Should the Toogoods be joined as parties?

  1. I find the Toogoods should not be joined as parties to this review proceeding.

  2. QCAT Practice Direction No 8 of 2013 provides a person making an application for joinder must specify the capacity in which the person is sought to be joined as a party to the proceeding i.e. whether the person is to be joined as an applicant or as a respondent. The present joinder application does not comply with the requirements of the Practice Direction.

  3. Parties to a proceeding in the tribunal’s review jurisdiction are the applicant, the decision-maker for the reviewable decision, an intervener under section 41 of the QCAT Act, a party joined under section 42 of the QCAT Act or someone else an enabling Act states is a party to the proceeding.[8]

    [8]QCAT Act, s 40.

  4. The Toogoods contend that their interests are ‘directly affected both in law and reputation as are our legislated human rights which have not been considered.’[9] They refer to the Human Rights Act 2019 (Qld) (HRA).

    [9]Submissions filed 21 September 2021, [10].

  5. They contend that the CCT breached their human rights in relation to privacy and reputation.[10] Section 25 of the HRA provides:

    A person has the right—

    (a)   not to have the person’s privacy, family, home or correspondence unlawfully or arbitrarily interfered with; and

    (b)   not to have the person’s reputation unlawfully attacked.

    [10]Human Rights Act 2019 (Qld), s 25.

  6. They contend the CCT accepted and published defamatory and false information naming them without a right of response or comment such that they were denied natural justice. They say until they read the Decision, they were unaware of the submissions and evidence before the CCT.

  7. They say they are aggrieved by the Decision and that they are mentioned on 14 out of 21 pages of the Decision. They say that there is a substantial benefit to them of having a correct decision but do not set out clearly what that benefit is said to be.

  8. They say there is a substantial injustice to them in allowing the Decision to be published as it contains defamatory and untrue allegations. It is apparent that not all of the allegations, which they contend are untrue relate directly to them. They say they have an interest in maintaining the finding of misconduct as the relevant council resolution ‘will be ultra vires’ and that the resolution involved legal proceedings commenced against them in the District Court.

  9. They believe the Decision is incorrect in a number of respects, including that a harsher penalty ought to be imposed, and say they were not given an opportunity to provide additional evidence to the CCT, which they say is relevant to the issues and should be received by the Tribunal to allow it to arrive at the correct and preferable decision on a fresh hearing of the merits.

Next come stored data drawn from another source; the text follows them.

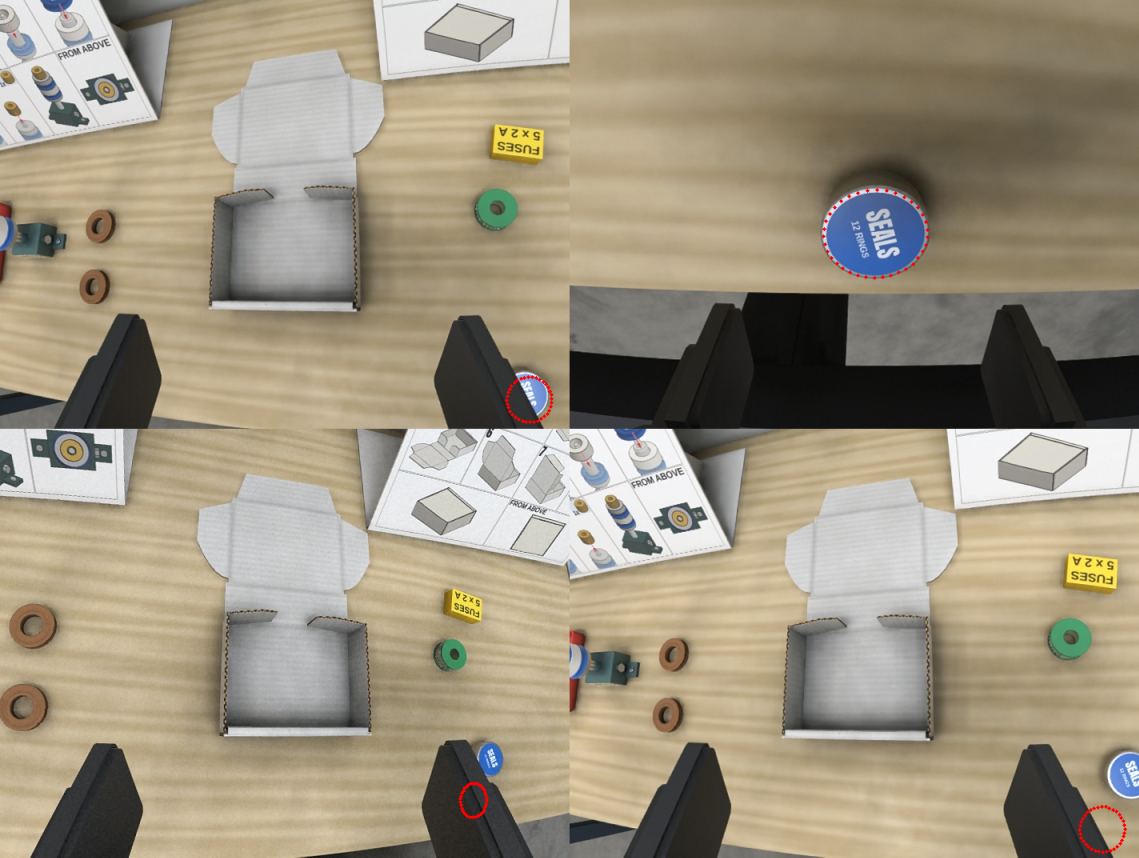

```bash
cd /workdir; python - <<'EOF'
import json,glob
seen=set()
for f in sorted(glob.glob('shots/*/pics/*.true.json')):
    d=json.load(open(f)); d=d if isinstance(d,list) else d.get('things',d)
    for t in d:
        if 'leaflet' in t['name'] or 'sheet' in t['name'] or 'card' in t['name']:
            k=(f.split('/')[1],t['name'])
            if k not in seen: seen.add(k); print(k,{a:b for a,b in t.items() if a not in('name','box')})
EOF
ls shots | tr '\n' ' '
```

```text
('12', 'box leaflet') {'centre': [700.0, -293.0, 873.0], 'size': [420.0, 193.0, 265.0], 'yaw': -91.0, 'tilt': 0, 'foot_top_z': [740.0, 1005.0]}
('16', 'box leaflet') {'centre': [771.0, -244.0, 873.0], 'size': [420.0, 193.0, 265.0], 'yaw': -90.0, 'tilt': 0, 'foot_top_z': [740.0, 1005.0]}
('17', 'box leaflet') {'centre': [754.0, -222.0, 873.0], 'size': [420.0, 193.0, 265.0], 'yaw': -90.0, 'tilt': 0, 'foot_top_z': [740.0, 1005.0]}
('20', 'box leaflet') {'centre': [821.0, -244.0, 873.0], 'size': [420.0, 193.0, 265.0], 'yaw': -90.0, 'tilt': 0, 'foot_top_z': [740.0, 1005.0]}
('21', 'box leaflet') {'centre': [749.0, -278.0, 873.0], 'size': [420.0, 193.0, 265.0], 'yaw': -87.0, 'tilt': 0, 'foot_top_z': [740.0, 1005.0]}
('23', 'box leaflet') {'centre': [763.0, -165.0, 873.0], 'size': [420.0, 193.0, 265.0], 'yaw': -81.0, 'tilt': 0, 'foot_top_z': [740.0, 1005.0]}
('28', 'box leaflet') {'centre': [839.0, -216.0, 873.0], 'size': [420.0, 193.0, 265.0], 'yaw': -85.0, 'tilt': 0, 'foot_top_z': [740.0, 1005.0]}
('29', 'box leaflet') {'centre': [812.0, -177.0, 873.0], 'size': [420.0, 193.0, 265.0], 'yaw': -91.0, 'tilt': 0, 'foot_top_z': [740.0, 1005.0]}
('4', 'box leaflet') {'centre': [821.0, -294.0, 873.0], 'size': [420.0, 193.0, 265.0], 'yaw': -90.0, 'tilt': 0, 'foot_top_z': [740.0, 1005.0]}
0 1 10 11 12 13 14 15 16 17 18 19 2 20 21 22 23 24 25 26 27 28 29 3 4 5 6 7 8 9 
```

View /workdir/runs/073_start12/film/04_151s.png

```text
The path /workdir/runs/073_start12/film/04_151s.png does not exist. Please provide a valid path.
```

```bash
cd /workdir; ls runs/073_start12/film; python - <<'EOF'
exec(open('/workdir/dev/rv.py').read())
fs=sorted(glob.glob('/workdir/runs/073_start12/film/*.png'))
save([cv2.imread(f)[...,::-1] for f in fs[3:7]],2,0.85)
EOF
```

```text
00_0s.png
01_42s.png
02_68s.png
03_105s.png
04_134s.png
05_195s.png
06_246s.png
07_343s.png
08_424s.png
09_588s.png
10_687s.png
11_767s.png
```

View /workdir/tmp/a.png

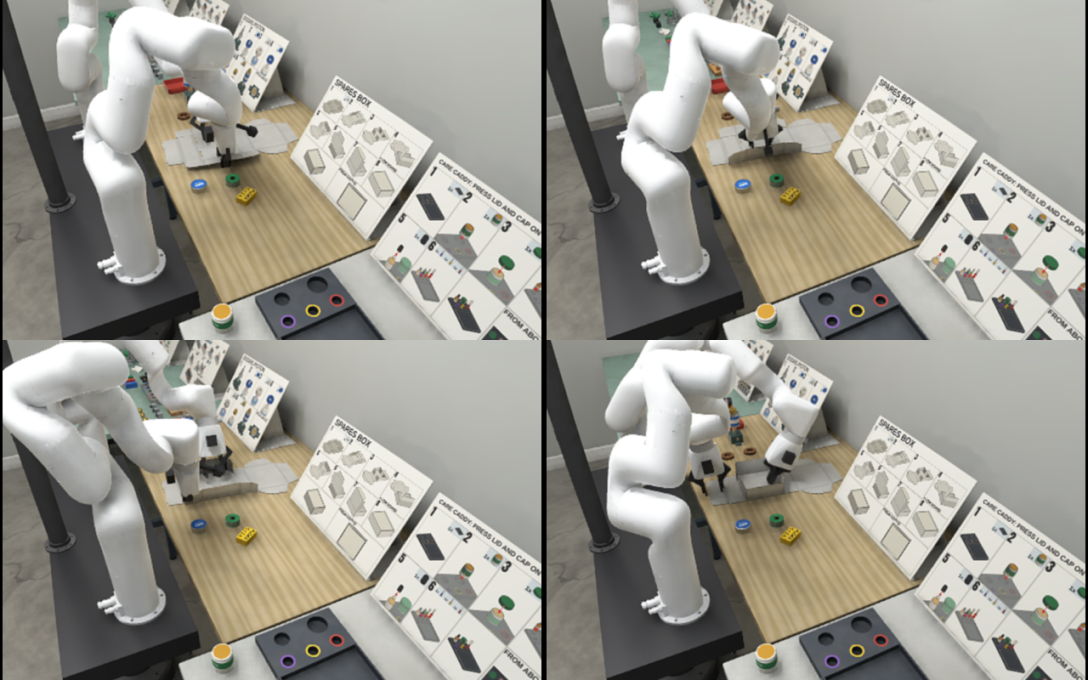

  10. The Tribunal may make an order joining a party if it considers the person should be bound by, or have the benefit of, the decision; the person’s interests may be affected; or for another reason, it is desirable that the person be joined.[11]

    [11]QCAT Act, s 42(1).

  11. The Tribunal has accepted that section 42 of the QCAT Act confers a discretion, which is not enlivened unless the Tribunal is satisfied that one or more of the criteria set out in section 42(1) is satisfied.[12] In addition to meeting the threshold test, the Tribunal has accepted that there must be utility and purpose in joining the proposed party.[13]

    [12]Coral Homes (Qld) Pty Ltd v Queensland Building Services Authority [2012] QCATA 241, [6].

    [13]A B Hill Constructions Pty Ltd v Queensland Building and Construction Commission [2015] QCAT 46, [20].

  12. The Toogoods say they should be joined as their interests may be affected or for another reason it is desirable that they are joined.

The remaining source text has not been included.